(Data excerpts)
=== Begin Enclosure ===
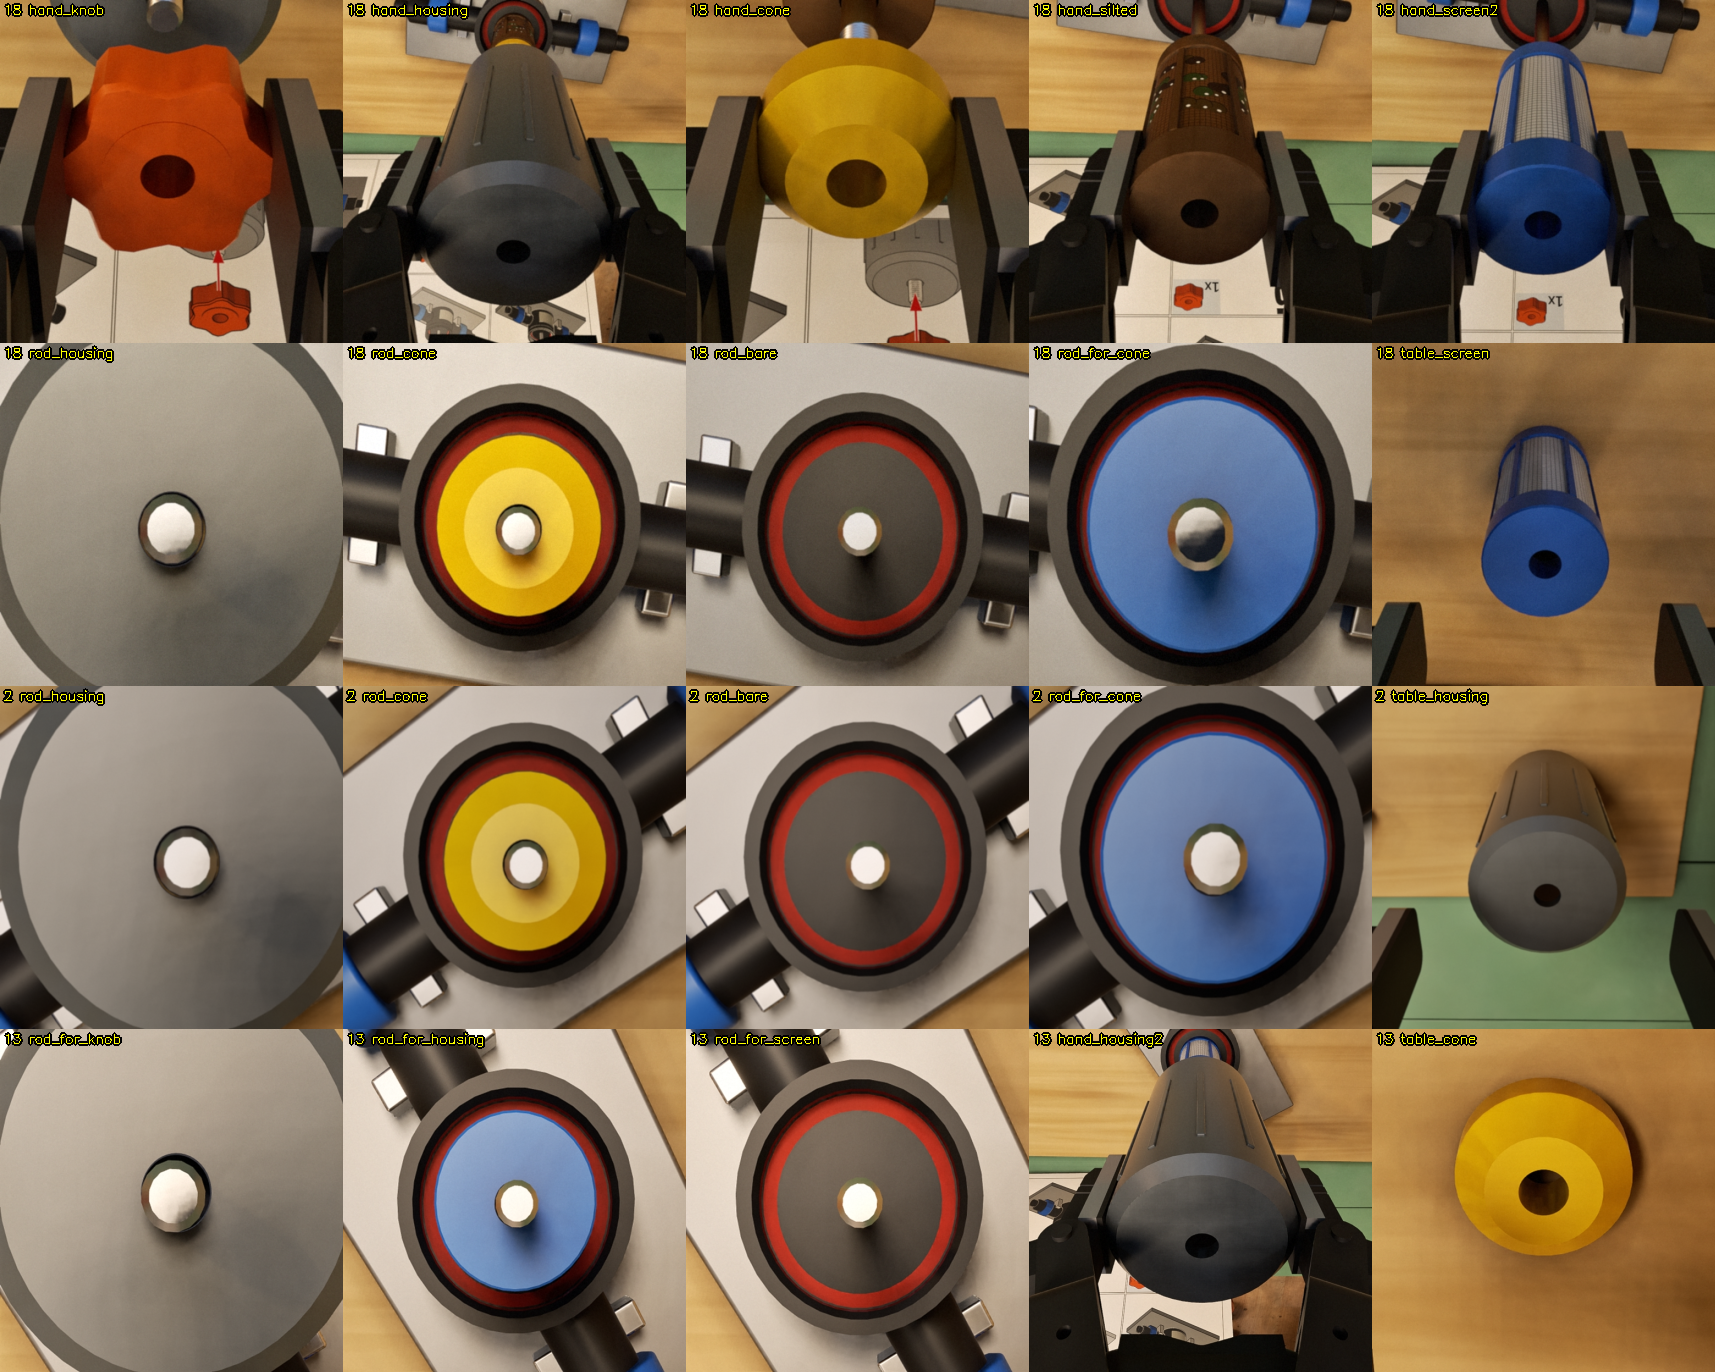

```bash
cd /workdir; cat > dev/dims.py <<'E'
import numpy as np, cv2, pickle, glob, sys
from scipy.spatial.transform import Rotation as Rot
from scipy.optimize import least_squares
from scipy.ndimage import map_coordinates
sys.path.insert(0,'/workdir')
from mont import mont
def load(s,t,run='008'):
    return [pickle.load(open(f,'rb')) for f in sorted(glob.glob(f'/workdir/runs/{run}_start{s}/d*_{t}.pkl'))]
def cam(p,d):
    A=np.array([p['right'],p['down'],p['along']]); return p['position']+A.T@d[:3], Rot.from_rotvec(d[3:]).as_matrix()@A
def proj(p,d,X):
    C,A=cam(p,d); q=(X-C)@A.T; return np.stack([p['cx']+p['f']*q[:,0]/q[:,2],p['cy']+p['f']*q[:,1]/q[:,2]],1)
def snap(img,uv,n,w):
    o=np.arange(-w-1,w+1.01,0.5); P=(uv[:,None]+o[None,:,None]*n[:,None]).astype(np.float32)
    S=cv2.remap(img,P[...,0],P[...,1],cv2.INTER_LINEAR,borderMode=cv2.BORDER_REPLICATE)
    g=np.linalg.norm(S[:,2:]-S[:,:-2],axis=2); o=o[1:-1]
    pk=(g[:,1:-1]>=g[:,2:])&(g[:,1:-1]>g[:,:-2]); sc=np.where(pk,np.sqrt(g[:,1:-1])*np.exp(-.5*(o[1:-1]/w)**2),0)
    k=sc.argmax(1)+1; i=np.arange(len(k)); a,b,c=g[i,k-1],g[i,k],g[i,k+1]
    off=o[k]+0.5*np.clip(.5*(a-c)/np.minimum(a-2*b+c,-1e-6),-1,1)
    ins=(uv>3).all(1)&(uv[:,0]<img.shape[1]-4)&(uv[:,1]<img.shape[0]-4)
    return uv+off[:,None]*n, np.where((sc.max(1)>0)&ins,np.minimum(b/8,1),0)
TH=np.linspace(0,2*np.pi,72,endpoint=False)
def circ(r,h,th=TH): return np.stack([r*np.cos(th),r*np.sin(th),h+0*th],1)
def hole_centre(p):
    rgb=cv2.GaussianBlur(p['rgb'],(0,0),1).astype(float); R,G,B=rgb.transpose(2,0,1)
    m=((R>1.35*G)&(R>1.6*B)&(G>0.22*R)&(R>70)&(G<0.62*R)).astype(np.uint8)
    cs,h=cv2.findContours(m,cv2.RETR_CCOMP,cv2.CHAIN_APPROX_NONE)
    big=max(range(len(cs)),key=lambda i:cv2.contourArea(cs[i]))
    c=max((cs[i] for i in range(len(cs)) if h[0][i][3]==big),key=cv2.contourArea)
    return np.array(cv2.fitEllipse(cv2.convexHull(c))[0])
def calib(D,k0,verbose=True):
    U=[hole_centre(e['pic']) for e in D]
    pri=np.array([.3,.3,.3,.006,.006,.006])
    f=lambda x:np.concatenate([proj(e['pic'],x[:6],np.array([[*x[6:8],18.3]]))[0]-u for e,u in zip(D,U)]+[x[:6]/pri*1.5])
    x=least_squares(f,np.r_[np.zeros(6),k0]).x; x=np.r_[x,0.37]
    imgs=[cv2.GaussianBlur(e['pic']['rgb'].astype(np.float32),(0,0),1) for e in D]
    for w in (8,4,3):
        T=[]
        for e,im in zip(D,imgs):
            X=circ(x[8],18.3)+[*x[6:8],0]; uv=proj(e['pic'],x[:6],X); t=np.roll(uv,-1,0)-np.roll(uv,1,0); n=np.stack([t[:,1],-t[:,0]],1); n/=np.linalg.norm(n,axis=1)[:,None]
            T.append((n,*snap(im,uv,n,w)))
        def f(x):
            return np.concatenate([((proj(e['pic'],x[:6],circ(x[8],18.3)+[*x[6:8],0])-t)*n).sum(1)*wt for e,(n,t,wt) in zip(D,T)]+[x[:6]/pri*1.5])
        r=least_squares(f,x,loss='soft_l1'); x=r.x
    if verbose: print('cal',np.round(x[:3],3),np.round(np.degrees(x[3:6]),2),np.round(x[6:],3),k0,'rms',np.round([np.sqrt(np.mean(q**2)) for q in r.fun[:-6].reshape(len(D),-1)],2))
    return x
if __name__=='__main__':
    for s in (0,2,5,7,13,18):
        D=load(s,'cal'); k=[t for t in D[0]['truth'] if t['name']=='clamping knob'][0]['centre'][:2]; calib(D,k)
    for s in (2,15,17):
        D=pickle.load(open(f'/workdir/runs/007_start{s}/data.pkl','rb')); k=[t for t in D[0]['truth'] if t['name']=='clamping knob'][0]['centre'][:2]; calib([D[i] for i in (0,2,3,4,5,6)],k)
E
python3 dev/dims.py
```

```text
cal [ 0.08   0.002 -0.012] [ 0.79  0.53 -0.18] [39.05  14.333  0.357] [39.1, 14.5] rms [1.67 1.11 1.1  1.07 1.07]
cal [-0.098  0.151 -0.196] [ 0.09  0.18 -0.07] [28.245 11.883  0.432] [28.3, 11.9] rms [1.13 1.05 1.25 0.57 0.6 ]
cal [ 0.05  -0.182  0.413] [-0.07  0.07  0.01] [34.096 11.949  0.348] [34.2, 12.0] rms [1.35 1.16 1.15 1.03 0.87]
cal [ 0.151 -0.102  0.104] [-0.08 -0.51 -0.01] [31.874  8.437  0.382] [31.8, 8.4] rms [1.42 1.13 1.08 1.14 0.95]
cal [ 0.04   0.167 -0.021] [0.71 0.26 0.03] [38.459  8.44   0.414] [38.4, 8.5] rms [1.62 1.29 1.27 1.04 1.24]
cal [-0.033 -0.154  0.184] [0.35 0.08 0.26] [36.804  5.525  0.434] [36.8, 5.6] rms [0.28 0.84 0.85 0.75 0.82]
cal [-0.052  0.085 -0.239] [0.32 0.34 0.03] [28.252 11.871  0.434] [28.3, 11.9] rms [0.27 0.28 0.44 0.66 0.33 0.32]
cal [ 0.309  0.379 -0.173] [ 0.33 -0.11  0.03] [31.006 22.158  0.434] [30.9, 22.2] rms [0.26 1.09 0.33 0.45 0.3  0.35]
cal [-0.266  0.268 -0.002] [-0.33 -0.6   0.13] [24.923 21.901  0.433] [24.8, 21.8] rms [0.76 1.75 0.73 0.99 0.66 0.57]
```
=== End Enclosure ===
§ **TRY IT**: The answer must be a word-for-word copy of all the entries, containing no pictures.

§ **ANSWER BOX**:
```bash
cd /workdir; cat > dev/dims.py <<'E'
import numpy as np, cv2, pickle, glob, sys
from scipy.spatial.transform import Rotation as Rot
from scipy.optimize import least_squares
from scipy.ndimage import map_coordinates
sys.path.insert(0,'/workdir')
from mont import mont
def load(s,t,run='008'):
    return [pickle.load(open(f,'rb')) for f in sorted(glob.glob(f'/workdir/runs/{run}_start{s}/d*_{t}.pkl'))]
def cam(p,d):
    A=np.array([p['right'],p['down'],p['along']]); return p['position']+A.T@d[:3], Rot.from_rotvec(d[3:]).as_matrix()@A
def proj(p,d,X):
    C,A=cam(p,d); q=(X-C)@A.T; return np.stack([p['cx']+p['f']*q[:,0]/q[:,2],p['cy']+p['f']*q[:,1]/q[:,2]],1)
def snap(img,uv,n,w):
    o=np.arange(-w-1,w+1.01,0.5); P=(uv[:,None]+o[None,:,None]*n[:,None]).astype(np.float32)
    S=cv2.remap(img,P[...,0],P[...,1],cv2.INTER_LINEAR,borderMode=cv2.BORDER_REPLICATE)
    g=np.linalg.norm(S[:,2:]-S[:,:-2],axis=2); o=o[1:-1]
    pk=(g[:,1:-1]>=g[:,2:])&(g[:,1:-1]>g[:,:-2]); sc=np.where(pk,np.sqrt(g[:,1:-1])*np.exp(-.5*(o[1:-1]/w)**2),0)
    k=sc.argmax(1)+1; i=np.arange(len(k)); a,b,c=g[i,k-1],g[i,k],g[i,k+1]
    off=o[k]+0.5*np.clip(.5*(a-c)/np.minimum(a-2*b+c,-1e-6),-1,1)
    ins=(uv>3).all(1)&(uv[:,0]<img.shape[1]-4)&(uv[:,1]<img.shape[0]-4)
    return uv+off[:,None]*n, np.where((sc.max(1)>0)&ins,np.minimum(b/8,1),0)
TH=np.linspace(0,2*np.pi,72,endpoint=False)
def circ(r,h,th=TH): return np.stack([r*np.cos(th),r*np.sin(th),h+0*th],1)
def hole_centre(p):
    rgb=cv2.GaussianBlur(p['rgb'],(0,0),1).astype(float); R,G,B=rgb.transpose(2,0,1)
    m=((R>1.35*G)&(R>1.6*B)&(G>0.22*R)&(R>70)&(G<0.62*R)).astype(np.uint8)
    cs,h=cv2.findContours(m,cv2.RETR_CCOMP,cv2.CHAIN_APPROX_NONE)
    big=max(range(len(cs)),key=lambda i:cv2.contourArea(cs[i]))
    c=max((cs[i] for i in range(len(cs)) if h[0][i][3]==big),key=cv2.contourArea)
    return np.array(cv2.fitEllipse(cv2.convexHull(c))[0])
def calib(D,k0,verbose=True):
    U=[hole_centre(e['pic']) for e in D]
    pri=np.array([.3,.3,.3,.006,.006,.006])
    f=lambda x:np.concatenate([proj(e['pic'],x[:6],np.array([[*x[6:8],18.3]]))[0]-u for e,u in zip(D,U)]+[x[:6]/pri*1.5])
    x=least_squares(f,np.r_[np.zeros(6),k0]).x; x=np.r_[x,0.37]
    imgs=[cv2.GaussianBlur(e['pic']['rgb'].astype(np.float32),(0,0),1) for e in D]
    for w in (8,4,3):
        T=[]
        for e,im in zip(D,imgs):
            X=circ(x[8],18.3)+[*x[6:8],0]; uv=proj(e['pic'],x[:6],X); t=np.roll(uv,-1,0)-np.roll(uv,1,0); n=np.stack([t[:,1],-t[:,0]],1); n/=np.linalg.norm(n,axis=1)[:,None]
            T.append((n,*snap(im,uv,n,w)))
        def f(x):
            return np.concatenate([((proj(e['pic'],x[:6],circ(x[8],18.3)+[*x[6:8],0])-t)*n).sum(1)*wt for e,(n,t,wt) in zip(D,T)]+[x[:6]/pri*1.5])
        r=least_squares(f,x,loss='soft_l1'); x=r.x
    if verbose: print('cal',np.round(x[:3],3),np.round(np.degrees(x[3:6]),2),np.round(x[6:],3),k0,'rms',np.round([np.sqrt(np.mean(q**2)) for q in r.fun[:-6].reshape(len(D),-1)],2))
    return x
if __name__=='__main__':
    for s in (0,2,5,7,13,18):
        D=load(s,'cal'); k=[t for t in D[0]['truth'] if t['name']=='clamping knob'][0]['centre'][:2]; calib(D,k)
    for s in (2,15,17):
        D=pickle.load(open(f'/workdir/runs/007_start{s}/data.pkl','rb')); k=[t for t in D[0]['truth'] if t['name']=='clamping knob'][0]['centre'][:2]; calib([D[i] for i in (0,2,3,4,5,6)],k)
E
python3 dev/dims.py
```

```text
cal [ 0.08   0.002 -0.012] [ 0.79  0.53 -0.18] [39.05  14.333  0.357] [39.1, 14.5] rms [1.67 1.11 1.1  1.07 1.07]
cal [-0.098  0.151 -0.196] [ 0.09  0.18 -0.07] [28.245 11.883  0.432] [28.3, 11.9] rms [1.13 1.05 1.25 0.57 0.6 ]
cal [ 0.05  -0.182  0.413] [-0.07  0.07  0.01] [34.096 11.949  0.348] [34.2, 12.0] rms [1.35 1.16 1.15 1.03 0.87]
cal [ 0.151 -0.102  0.104] [-0.08 -0.51 -0.01] [31.874  8.437  0.382] [31.8, 8.4] rms [1.42 1.13 1.08 1.14 0.95]
cal [ 0.04   0.167 -0.021] [0.71 0.26 0.03] [38.459  8.44   0.414] [38.4, 8.5] rms [1.62 1.29 1.27 1.04 1.24]
cal [-0.033 -0.154  0.184] [0.35 0.08 0.26] [36.804  5.525  0.434] [36.8, 5.6] rms [0.28 0.84 0.85 0.75 0.82]
cal [-0.052  0.085 -0.239] [0.32 0.34 0.03] [28.252 11.871  0.434] [28.3, 11.9] rms [0.27 0.28 0.44 0.66 0.33 0.32]
cal [ 0.309  0.379 -0.173] [ 0.33 -0.11  0.03] [31.006 22.158  0.434] [30.9, 22.2] rms [0.26 1.09 0.33 0.45 0.3  0.35]
cal [-0.266  0.268 -0.002] [-0.33 -0.6   0.13] [24.923 21.901  0.433] [24.8, 21.8] rms [0.76 1.75 0.73 0.99 0.66 0.57]
```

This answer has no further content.